Sie werden am 30. Oktober 2007 im Zürich auf dem International Islamic Finance Forum (IIFF) referieren. Worum wird es genau in Ihrem Vortrag gehen?


 


In meinem Referat werde ich die Themen Regulierung im Islamic Finance und deren Auswirkung auf die Zukunft der Branche behandeln. Dies wird auch eine unserer Kerndienstleistungen bei Praesidium sein. Dieses Gebiet ist noch jung und zugleich sehr komplez, da der Emittent eines korankonformen Finanzprodukts nicht nur dessen Austattungsmerkmale im Hinblick auf den Kapitalmarkt stichhaltig formulieren muss, sondern zugleich die strengen Anforderungen der Scharia zu beachten hat, auch nachdem das Produkt für den  Markt zugelassen wurde. Die DFSA hat hier klare Zulassungskritierien formuliert. Praesidium kann die Emission islamischer Fonds und Finanzierungslösungen begleiten helfen und der auftraggebenden Bank die Dokumentation abnehmen.


 







Zur Person:

Hari Bhambra startete ihre Karriere 1998 bei der Financial Services Authority (FSA) in London, wo sie das Regelhandbuch mitformulierte.
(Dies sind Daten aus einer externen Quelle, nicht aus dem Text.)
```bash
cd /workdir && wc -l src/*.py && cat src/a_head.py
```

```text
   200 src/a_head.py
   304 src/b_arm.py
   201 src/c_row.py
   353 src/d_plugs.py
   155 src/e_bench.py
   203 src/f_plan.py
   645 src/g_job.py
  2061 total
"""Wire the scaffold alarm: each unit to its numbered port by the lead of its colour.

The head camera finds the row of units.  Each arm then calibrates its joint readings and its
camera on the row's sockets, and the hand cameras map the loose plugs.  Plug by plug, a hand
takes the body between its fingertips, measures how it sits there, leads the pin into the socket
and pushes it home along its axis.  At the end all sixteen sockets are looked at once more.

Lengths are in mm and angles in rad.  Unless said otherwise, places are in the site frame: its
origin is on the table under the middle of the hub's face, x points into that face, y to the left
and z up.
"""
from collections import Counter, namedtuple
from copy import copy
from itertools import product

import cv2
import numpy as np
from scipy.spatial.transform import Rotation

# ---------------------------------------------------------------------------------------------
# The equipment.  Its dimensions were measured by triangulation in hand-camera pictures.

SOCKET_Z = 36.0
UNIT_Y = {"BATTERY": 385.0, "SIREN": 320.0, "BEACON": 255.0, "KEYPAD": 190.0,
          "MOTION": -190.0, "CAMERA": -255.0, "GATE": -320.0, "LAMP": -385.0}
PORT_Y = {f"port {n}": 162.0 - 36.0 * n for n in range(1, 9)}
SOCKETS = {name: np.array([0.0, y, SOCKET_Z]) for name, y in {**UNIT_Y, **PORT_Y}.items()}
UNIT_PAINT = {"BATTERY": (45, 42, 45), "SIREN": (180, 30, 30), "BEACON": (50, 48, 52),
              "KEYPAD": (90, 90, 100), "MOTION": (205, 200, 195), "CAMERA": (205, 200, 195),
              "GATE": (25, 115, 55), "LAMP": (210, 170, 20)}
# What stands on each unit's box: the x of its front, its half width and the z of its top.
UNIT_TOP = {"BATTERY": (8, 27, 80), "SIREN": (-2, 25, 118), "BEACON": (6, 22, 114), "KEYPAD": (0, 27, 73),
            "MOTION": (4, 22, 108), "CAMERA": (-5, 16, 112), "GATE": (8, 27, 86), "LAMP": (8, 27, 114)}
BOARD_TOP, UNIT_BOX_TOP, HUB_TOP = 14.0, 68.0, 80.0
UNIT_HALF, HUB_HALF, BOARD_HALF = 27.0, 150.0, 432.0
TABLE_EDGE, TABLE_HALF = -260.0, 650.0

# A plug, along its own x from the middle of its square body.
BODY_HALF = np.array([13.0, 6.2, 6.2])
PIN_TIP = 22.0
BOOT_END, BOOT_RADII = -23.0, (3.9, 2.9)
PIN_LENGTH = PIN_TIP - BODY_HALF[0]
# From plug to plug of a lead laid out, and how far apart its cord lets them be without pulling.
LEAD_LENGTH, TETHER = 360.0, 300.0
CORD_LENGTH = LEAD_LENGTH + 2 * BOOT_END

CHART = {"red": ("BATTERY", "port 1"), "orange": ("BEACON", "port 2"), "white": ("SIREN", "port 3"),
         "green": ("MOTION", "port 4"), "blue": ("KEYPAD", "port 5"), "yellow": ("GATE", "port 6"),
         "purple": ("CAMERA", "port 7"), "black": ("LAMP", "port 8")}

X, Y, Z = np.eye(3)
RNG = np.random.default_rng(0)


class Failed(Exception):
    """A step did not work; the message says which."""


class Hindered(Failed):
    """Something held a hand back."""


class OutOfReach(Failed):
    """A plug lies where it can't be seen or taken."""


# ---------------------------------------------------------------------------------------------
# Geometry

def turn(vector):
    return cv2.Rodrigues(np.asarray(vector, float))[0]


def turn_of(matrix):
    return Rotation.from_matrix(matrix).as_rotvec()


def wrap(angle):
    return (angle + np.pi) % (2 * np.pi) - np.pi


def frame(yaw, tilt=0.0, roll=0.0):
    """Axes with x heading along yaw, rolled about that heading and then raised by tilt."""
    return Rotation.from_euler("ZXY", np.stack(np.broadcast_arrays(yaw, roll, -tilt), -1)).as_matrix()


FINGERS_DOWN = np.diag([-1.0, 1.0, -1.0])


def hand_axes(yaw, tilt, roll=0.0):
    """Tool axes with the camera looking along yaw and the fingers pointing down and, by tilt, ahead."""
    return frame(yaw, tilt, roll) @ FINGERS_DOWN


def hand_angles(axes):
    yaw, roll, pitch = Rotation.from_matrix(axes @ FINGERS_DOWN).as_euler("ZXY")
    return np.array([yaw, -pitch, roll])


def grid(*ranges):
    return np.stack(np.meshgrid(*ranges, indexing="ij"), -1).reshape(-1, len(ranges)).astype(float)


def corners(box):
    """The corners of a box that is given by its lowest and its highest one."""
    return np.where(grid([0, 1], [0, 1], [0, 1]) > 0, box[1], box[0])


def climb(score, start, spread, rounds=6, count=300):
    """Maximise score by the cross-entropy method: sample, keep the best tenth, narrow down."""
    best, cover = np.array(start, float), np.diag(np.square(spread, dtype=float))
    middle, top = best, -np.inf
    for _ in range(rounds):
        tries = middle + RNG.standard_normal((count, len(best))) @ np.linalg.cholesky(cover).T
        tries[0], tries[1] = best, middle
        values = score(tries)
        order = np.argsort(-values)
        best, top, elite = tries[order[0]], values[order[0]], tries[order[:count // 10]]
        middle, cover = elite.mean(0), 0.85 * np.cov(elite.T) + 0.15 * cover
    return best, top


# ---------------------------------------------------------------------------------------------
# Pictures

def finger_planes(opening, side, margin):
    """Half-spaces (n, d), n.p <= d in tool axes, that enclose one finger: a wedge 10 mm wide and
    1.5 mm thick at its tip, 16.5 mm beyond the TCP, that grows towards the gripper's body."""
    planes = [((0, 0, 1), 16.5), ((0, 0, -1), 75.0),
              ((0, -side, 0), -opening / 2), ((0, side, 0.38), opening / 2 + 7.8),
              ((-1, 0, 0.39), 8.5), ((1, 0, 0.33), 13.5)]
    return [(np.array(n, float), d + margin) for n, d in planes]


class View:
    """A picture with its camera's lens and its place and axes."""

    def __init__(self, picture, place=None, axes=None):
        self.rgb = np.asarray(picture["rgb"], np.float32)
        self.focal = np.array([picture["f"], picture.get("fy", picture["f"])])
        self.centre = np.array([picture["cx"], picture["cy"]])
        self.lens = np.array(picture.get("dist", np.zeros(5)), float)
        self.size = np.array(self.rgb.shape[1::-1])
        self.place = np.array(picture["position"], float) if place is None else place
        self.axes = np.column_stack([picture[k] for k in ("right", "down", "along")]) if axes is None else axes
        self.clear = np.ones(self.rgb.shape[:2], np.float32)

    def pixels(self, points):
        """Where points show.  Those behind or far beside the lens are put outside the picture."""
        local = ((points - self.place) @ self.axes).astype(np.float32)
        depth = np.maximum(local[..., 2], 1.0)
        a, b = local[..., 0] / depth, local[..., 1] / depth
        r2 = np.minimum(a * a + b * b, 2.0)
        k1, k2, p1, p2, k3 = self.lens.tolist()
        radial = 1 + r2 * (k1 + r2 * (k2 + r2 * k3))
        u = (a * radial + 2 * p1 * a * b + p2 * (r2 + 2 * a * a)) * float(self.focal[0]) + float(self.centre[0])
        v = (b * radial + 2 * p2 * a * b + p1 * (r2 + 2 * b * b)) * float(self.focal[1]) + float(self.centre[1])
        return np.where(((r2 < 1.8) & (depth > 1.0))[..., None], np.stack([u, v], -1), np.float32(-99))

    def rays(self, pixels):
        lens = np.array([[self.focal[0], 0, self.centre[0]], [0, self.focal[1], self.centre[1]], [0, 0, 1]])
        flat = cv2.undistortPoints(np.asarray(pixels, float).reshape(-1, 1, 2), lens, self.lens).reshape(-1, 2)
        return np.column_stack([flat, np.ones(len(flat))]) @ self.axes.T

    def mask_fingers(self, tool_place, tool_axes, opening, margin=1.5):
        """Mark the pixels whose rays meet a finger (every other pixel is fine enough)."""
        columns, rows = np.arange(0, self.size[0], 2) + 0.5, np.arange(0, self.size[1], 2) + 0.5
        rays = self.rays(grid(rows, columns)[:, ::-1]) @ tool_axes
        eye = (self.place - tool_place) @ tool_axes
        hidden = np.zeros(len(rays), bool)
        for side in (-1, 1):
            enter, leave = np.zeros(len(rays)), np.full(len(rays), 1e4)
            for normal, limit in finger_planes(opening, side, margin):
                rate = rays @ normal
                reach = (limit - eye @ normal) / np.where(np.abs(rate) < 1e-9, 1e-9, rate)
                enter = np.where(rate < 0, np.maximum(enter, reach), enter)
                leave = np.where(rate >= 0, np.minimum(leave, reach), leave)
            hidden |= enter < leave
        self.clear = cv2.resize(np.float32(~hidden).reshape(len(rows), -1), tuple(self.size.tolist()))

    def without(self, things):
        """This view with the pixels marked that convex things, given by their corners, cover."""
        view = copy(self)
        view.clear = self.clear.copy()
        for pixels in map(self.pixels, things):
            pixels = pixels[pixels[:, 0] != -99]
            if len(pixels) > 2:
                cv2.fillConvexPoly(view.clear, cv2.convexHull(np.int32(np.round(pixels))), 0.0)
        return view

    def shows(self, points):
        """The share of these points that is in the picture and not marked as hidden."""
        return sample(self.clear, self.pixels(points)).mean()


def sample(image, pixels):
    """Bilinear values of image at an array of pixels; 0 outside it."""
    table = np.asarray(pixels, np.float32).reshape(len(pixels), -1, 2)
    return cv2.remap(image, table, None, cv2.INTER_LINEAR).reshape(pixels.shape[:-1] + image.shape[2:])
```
Sie ging später zu Goldman Sachs wo sie für die Implementierung von bankinternen Standards half, die vom (FSA) vorgeschrieben sind. Hari Bhambra stiess 2003 zum Gründungsteam der Dubai Financial Services Authority (DFSA) im Dubai International Financial Centre (DIFC) hinzu. Dort oblag ihr insbesondere die Formulierung des regulatorischen Rahmen für islamische Finanzdienstleister im DIFC. Im Juli 2007 verliess sie die DFSA und gründete mit zwei strategischen Geschäftspartnern die Beratungsfirma Praesidium LLP im DIFC. Frau Bhambra hat einen Bachelor of Laws (LLB) und einen Master of Laws (LLM) vom University College London (UCL) sowie ein Diploma in Legal Practice vom Londonder College of Law.